His acknowledgment of his bad habits is what leads him to “late nights endin’ alone/ Conversations with a stranger I barely know,” which illustrates how he ends up talking to himself about what he has done.
To add on, The word “stranger” emphasizes the ‘other’ that exists in him. Though the fact that he had conversations with them, the word “stranger” also demonstrates the outside body experience of reflection and not understanding how or why this horrible side exists since it’s not who he is.
At the same time, the word “alone” expresses the feeling of guilt and helplessness with his internal battle of bad habits. So when he says, “Swearin' this will be the last, but it probably won’t,” he confirms that he has an addiction.

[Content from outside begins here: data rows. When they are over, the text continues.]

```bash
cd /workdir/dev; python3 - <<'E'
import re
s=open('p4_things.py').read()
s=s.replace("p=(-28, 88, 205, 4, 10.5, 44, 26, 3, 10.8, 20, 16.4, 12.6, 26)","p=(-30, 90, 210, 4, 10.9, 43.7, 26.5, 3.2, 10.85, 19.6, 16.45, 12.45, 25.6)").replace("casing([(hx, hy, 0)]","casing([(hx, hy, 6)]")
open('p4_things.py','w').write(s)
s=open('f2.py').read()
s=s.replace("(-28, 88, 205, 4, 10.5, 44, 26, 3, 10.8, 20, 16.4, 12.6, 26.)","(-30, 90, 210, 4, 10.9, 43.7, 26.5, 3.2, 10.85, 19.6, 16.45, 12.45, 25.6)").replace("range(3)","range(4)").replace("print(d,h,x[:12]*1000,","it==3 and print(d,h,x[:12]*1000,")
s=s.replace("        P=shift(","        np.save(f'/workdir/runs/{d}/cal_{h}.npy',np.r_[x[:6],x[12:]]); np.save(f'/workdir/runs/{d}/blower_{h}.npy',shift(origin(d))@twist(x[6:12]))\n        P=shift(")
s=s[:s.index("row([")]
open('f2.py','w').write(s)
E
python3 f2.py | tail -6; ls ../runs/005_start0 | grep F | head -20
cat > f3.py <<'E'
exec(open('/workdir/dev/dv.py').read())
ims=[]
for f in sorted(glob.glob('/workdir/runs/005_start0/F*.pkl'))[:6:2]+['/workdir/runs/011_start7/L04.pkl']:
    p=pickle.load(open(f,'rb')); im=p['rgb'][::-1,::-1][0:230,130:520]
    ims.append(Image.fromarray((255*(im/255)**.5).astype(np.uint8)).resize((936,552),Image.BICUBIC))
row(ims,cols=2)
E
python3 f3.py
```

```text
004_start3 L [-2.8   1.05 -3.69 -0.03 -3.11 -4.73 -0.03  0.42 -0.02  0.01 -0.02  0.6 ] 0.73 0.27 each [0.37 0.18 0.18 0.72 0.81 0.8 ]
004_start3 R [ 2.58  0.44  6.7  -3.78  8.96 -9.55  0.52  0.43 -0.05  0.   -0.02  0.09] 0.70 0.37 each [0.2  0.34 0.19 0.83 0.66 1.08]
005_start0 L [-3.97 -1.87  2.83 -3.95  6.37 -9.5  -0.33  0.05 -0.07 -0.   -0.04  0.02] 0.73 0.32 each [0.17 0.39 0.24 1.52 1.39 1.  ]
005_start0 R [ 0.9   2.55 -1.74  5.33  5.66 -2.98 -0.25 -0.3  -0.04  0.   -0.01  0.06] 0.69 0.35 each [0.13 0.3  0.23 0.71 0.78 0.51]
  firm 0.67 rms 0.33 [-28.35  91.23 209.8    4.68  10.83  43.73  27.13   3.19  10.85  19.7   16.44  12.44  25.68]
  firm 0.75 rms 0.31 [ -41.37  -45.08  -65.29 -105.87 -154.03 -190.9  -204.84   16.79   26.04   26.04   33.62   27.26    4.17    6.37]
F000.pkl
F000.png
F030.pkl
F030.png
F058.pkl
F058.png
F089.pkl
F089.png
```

However, Ed heals. The lyrics don’t express that, but his video does.
In his music video for “Bad Habits,” Sheeran’s a vampire, revealing that he’s a different person when he indulges in his bad habits, which is emphasized when a dummy of himself melts in his hands as CGI people flip and bounce around him.
Seemingly chaotic and random to view, it’s the safe’s way to express the destruction his bad habits have on the people around him. But when the sun comes up, the makeup of Vampire Ed disappears as the sunlight showers him and becomes the original Ed again, which can have two meanings. One, this can support that he’s a different person at night, or two, he learned to heal.
In my opinion, he learned to heal since the group of monsters who were with him decide to hide when the sun comes up. When this happens, I see it as their unwillingness to change since Ed let himself return to who he was before his addictions. And because he changed for his daughter, I also think of this as Ed’s rebirth. But maybe I’m going a bit far with that.
Ultimately, the song “Bad Habits” is Ed’s personal story of his bad habits while revealing a new era of music with his upcoming album that reflects his life in the past four years.
He's gone through so many changes, which his new music will align with. So, for now, we’re left curious until he releases his album at the end of the year.